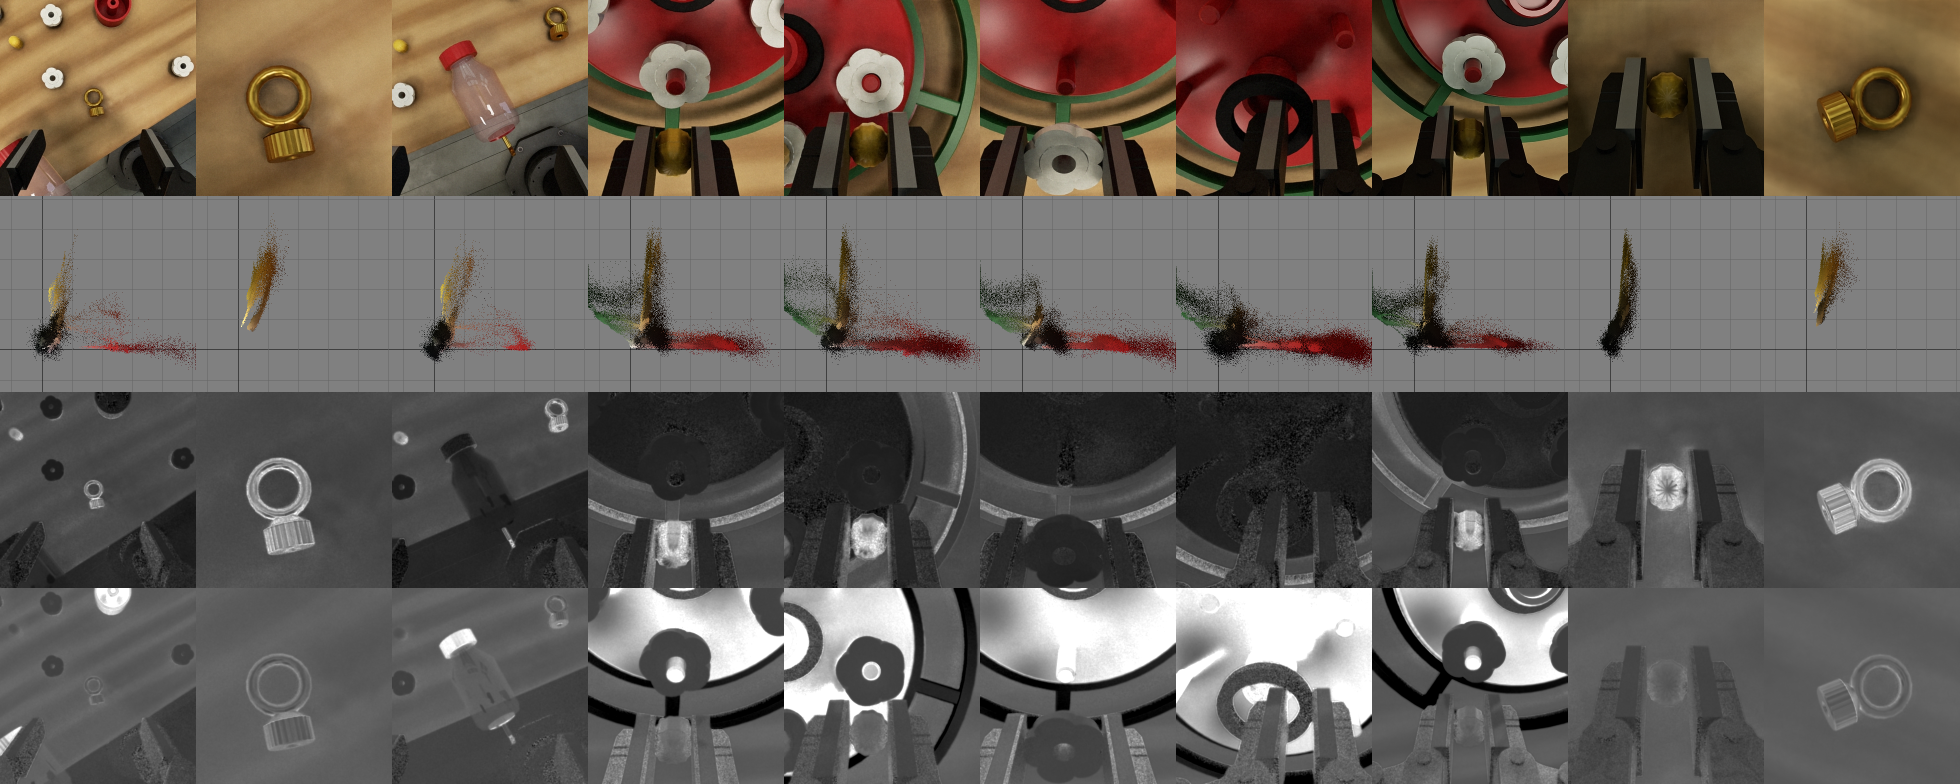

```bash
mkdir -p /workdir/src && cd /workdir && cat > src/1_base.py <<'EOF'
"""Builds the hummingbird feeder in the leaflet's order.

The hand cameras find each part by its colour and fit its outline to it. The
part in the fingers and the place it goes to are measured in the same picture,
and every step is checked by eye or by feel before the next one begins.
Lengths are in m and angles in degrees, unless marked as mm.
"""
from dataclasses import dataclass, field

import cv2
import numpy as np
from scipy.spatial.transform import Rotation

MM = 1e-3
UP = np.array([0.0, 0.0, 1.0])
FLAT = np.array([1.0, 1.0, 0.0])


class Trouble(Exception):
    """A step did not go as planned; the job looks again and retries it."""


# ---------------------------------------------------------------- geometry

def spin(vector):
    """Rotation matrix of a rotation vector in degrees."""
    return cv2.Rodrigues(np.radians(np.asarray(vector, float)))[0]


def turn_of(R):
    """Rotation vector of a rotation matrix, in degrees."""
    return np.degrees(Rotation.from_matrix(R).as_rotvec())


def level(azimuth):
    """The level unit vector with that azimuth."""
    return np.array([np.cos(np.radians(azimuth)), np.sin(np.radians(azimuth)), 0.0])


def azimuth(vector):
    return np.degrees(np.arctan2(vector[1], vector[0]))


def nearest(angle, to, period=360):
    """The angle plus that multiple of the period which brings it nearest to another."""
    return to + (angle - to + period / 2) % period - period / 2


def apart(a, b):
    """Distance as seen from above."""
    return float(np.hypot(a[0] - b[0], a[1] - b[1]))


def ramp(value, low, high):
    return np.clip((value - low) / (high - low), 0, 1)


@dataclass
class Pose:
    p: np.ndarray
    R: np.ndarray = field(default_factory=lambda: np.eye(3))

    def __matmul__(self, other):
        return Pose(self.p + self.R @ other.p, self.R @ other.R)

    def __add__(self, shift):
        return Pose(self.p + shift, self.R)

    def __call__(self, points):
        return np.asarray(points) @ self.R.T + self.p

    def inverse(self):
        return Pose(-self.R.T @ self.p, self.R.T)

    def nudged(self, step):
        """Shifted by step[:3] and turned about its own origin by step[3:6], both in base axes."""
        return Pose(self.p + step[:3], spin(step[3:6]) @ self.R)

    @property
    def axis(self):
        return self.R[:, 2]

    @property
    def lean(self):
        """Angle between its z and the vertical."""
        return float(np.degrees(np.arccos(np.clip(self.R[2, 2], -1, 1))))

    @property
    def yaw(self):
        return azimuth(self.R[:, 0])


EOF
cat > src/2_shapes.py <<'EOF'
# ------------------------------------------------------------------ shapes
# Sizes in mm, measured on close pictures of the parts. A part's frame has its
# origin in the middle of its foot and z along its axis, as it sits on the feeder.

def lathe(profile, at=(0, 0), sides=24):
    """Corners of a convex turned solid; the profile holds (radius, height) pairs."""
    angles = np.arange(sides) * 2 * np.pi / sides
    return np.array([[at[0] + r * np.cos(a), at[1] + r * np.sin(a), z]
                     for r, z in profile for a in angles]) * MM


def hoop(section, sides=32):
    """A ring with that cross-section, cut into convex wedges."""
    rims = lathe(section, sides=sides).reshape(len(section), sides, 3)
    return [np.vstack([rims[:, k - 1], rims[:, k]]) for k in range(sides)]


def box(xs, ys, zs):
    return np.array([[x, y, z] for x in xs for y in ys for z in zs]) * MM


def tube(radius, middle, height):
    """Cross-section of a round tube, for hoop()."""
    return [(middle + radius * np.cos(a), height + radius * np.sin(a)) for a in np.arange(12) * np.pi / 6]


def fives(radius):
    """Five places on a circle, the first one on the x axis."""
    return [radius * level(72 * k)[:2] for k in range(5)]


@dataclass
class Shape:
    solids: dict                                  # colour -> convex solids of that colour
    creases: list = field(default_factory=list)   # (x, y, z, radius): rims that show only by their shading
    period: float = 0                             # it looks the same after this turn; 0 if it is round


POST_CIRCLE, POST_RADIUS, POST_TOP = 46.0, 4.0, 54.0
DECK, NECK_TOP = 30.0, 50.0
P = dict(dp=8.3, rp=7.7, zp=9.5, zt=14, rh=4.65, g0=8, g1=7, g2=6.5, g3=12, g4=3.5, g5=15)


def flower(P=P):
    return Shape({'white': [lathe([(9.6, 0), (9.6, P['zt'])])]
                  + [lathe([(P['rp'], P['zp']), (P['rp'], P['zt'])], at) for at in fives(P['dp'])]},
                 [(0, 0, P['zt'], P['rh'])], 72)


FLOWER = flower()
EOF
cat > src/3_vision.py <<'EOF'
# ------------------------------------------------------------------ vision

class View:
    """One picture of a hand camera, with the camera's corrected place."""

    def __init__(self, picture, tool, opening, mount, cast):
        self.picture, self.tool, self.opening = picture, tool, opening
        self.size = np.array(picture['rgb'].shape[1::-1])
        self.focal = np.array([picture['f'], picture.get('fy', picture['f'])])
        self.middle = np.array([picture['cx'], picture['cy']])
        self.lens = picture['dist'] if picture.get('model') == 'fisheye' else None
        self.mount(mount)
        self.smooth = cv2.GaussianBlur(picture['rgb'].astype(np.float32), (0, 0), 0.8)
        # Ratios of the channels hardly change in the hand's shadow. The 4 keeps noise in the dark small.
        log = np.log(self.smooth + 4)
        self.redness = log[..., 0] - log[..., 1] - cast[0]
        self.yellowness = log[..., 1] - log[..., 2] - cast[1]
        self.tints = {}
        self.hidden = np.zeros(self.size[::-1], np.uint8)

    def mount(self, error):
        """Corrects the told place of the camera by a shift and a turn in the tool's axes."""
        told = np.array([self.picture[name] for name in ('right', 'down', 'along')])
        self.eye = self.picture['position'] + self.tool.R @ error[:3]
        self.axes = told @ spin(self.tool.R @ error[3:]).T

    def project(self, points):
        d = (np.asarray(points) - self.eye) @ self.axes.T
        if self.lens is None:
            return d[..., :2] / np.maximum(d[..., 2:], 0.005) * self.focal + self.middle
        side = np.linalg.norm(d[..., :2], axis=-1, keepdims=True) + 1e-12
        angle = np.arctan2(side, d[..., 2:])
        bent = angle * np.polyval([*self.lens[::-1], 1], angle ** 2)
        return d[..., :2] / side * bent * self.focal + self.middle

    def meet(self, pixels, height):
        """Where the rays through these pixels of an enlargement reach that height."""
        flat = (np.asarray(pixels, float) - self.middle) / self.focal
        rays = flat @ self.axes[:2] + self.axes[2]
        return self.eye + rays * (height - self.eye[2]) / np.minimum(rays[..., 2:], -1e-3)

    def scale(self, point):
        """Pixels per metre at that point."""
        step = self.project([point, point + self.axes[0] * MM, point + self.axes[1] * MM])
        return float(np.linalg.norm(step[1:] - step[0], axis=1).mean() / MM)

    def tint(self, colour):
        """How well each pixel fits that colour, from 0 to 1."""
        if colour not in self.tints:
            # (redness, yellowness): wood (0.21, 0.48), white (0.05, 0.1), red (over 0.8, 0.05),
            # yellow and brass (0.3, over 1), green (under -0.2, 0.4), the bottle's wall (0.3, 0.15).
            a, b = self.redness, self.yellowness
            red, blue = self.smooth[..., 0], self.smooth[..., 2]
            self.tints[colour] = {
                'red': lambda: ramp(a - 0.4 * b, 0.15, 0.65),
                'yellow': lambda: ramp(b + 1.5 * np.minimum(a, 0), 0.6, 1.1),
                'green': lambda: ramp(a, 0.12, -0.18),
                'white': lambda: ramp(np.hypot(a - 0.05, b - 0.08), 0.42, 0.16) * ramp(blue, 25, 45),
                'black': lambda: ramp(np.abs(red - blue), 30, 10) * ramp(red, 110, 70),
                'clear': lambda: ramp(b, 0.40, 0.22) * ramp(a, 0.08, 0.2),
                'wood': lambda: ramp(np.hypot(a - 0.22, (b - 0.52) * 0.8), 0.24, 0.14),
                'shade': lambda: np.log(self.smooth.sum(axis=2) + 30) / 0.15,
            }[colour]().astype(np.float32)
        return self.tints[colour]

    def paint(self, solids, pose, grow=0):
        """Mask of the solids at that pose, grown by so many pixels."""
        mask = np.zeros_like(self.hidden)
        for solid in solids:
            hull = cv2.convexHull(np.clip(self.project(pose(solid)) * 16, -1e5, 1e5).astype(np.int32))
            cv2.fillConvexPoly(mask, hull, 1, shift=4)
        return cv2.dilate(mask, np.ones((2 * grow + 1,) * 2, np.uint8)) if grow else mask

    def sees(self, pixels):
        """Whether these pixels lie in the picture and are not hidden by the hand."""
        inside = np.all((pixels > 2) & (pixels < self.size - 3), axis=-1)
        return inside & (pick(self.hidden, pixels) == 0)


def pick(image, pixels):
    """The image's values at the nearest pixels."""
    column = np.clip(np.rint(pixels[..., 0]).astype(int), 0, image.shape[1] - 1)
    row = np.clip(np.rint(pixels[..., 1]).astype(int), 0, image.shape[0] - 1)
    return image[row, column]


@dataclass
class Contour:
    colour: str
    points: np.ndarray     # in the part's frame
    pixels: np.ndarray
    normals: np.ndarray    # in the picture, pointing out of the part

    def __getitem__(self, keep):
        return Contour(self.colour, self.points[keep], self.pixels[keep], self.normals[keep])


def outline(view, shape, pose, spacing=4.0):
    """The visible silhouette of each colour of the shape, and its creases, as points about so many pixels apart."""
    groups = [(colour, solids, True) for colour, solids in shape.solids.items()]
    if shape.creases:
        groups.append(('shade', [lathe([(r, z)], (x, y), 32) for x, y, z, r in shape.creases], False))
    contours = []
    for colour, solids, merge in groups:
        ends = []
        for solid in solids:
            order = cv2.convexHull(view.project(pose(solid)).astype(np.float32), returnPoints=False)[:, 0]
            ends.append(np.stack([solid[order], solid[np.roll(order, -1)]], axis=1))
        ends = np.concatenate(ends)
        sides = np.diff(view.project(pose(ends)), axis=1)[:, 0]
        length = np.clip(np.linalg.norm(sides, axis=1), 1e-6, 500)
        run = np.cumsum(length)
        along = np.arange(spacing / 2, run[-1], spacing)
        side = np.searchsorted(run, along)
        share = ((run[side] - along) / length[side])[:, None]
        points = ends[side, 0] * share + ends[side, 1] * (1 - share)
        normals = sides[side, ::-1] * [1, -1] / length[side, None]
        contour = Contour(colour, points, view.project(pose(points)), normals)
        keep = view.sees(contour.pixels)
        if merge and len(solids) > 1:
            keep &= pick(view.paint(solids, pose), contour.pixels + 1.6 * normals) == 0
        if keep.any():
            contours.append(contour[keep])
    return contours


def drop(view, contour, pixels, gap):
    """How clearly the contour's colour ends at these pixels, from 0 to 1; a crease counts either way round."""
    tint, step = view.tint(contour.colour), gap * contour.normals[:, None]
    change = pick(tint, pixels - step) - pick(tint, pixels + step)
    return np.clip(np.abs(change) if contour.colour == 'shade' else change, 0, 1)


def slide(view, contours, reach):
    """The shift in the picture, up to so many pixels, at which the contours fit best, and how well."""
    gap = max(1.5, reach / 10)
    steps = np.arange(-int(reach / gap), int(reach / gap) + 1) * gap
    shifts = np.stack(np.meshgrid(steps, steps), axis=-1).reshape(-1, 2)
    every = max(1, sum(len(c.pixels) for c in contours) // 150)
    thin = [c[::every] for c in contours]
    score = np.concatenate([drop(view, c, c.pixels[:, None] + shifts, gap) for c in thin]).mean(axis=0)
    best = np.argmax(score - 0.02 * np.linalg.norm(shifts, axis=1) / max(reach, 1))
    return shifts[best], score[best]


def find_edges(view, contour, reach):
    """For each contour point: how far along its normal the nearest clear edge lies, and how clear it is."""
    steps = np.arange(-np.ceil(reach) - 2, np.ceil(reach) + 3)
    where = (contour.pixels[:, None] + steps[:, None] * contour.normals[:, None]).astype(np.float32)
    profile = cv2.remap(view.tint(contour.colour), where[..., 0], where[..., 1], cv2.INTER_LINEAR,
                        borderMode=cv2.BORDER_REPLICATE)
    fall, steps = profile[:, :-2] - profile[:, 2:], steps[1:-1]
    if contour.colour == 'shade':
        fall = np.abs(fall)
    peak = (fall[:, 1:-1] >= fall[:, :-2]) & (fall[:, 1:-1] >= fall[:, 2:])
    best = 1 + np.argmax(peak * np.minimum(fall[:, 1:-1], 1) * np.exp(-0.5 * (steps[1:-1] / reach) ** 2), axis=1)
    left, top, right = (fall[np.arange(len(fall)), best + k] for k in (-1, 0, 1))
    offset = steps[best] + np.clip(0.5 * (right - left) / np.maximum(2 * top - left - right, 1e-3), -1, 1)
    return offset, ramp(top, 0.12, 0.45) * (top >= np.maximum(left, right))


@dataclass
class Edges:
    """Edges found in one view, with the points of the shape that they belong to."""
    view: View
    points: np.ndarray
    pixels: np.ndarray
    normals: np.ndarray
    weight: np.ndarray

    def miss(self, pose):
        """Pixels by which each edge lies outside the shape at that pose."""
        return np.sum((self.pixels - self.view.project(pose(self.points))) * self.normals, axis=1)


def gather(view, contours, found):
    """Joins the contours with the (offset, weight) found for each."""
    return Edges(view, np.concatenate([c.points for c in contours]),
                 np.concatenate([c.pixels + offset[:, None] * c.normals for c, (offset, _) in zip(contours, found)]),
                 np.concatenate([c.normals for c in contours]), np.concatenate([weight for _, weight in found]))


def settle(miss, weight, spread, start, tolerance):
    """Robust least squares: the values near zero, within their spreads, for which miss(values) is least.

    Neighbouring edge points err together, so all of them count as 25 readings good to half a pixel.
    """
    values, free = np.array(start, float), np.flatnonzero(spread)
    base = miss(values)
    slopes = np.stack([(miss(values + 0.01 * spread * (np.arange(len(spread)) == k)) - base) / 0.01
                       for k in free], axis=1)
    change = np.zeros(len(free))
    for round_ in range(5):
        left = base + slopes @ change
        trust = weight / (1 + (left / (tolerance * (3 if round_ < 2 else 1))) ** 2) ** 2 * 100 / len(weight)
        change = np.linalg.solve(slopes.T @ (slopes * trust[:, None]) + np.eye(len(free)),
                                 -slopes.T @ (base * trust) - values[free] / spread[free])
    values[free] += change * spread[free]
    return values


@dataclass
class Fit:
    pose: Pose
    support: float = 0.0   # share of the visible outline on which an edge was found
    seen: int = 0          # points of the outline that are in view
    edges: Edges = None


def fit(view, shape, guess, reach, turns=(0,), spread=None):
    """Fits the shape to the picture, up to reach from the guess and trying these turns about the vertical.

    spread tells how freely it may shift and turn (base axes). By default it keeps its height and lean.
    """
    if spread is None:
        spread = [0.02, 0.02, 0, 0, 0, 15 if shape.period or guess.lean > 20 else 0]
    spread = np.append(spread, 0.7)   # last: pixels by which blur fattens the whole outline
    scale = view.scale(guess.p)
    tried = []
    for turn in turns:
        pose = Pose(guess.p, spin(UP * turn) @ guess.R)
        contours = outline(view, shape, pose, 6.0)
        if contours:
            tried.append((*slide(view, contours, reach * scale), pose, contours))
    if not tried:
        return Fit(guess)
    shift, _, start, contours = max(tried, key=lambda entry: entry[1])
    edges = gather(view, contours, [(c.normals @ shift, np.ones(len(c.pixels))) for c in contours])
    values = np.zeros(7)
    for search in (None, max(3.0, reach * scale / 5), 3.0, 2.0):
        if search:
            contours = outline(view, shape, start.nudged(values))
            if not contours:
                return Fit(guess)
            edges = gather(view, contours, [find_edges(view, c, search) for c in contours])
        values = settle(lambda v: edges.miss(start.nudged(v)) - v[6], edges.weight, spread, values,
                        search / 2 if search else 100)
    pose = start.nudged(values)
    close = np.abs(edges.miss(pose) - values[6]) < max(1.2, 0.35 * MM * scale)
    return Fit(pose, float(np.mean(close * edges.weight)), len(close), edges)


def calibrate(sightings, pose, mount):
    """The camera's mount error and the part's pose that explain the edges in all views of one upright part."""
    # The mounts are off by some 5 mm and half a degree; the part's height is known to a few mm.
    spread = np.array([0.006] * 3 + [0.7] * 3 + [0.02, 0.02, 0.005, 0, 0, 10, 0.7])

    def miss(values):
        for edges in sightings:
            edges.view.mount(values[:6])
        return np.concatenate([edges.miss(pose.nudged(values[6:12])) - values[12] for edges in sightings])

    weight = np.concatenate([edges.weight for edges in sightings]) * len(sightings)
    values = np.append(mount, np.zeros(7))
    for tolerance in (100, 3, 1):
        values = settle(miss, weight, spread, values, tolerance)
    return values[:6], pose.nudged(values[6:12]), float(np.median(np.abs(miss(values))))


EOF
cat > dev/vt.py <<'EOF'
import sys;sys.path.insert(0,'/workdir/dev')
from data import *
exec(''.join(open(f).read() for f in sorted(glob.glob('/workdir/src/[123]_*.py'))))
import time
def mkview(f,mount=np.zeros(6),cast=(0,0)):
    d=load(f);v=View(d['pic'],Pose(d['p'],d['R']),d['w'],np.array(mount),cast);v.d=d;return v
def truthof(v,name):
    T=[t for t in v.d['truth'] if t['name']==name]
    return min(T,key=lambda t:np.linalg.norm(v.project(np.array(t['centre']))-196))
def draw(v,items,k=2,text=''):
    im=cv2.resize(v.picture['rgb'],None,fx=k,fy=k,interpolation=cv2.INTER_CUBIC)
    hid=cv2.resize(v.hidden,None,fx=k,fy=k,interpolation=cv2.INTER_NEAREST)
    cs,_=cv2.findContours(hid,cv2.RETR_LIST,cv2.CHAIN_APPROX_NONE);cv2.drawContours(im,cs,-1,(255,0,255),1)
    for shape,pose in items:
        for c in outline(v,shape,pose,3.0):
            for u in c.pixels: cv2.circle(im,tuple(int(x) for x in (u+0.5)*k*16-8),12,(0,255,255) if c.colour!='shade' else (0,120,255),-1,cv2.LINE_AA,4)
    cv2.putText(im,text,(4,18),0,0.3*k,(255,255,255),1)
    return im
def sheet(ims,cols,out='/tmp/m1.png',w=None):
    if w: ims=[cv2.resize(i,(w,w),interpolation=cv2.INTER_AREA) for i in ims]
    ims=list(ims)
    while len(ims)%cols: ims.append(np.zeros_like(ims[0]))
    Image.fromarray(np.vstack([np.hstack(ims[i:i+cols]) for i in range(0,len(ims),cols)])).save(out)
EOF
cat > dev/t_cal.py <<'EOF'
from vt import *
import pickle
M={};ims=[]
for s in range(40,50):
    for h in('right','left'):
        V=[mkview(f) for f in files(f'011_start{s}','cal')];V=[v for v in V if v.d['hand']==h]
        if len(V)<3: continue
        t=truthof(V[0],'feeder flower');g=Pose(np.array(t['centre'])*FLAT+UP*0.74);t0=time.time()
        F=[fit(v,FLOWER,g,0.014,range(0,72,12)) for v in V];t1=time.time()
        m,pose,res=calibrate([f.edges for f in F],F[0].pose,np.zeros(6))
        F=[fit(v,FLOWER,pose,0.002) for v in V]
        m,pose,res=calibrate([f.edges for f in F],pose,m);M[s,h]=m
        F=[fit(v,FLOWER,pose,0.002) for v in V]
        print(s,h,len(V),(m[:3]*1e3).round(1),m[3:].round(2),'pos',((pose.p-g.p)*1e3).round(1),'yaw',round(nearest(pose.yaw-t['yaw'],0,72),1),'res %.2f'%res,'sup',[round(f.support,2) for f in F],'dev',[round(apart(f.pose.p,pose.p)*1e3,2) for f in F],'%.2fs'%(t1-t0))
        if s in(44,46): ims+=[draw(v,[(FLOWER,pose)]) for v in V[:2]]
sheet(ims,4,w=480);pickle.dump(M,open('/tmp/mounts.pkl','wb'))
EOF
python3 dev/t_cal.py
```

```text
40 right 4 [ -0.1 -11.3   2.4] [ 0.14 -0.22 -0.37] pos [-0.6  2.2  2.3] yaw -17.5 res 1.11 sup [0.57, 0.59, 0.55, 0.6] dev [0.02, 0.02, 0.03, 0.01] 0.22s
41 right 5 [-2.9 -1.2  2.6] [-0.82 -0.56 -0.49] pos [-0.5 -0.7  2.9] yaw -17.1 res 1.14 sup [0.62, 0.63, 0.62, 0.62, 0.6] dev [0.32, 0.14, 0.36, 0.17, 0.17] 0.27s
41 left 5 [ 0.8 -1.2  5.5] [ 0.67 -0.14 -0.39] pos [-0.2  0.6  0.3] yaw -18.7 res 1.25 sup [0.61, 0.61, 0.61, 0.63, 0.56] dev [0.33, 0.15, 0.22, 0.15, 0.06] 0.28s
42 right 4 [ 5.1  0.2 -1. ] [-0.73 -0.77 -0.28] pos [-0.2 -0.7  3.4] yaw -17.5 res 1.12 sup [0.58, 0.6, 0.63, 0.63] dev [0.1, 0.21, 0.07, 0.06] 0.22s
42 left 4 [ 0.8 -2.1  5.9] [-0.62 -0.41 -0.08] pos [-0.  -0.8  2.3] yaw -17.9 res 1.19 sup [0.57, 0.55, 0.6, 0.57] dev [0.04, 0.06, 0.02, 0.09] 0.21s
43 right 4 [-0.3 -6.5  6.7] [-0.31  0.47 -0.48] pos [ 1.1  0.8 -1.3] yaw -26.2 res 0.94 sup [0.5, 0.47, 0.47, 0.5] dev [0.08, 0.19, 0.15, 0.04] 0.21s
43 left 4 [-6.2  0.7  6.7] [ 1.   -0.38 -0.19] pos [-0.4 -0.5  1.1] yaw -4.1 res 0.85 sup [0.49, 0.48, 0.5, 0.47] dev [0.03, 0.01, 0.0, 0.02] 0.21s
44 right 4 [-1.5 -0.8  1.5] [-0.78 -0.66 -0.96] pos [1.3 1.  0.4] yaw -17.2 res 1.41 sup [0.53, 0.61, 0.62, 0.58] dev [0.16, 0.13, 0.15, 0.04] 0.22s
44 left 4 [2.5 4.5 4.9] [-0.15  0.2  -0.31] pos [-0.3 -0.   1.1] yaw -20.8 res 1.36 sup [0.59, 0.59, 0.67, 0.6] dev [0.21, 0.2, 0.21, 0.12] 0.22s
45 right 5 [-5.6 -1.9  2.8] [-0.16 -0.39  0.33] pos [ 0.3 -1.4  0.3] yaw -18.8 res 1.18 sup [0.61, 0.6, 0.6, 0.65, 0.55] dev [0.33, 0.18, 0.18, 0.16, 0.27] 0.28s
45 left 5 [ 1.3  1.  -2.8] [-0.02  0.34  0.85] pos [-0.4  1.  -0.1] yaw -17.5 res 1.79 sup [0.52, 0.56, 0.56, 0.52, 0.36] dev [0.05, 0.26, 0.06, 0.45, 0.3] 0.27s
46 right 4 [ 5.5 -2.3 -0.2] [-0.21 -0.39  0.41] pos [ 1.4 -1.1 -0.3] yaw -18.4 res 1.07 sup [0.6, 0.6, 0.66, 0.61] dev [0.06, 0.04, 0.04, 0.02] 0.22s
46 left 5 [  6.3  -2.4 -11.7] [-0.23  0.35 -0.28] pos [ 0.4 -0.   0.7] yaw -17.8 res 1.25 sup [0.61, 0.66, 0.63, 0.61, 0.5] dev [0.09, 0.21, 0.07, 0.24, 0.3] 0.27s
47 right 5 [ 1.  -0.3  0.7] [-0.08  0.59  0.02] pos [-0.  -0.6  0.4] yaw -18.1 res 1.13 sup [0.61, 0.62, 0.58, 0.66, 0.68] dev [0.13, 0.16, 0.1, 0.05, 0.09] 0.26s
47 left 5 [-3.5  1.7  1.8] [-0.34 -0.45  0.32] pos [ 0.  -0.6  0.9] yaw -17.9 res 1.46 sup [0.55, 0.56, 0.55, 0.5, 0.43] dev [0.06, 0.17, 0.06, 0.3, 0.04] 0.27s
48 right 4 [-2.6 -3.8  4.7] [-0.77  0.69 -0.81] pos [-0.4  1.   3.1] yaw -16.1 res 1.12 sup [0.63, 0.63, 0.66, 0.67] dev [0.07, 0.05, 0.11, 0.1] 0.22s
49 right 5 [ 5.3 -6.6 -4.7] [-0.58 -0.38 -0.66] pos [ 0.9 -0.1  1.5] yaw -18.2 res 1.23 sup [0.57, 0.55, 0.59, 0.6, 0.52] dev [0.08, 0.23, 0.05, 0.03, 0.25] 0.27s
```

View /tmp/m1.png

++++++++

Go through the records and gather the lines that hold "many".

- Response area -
        """Mask of the solids at that pose, grown by so many pixels."""
    """The visible silhouette of each colour of the shape, and its creases, as points about so many pixels apart."""
    """The shift in the picture, up to so many pixels, at which the contours fit best, and how well."""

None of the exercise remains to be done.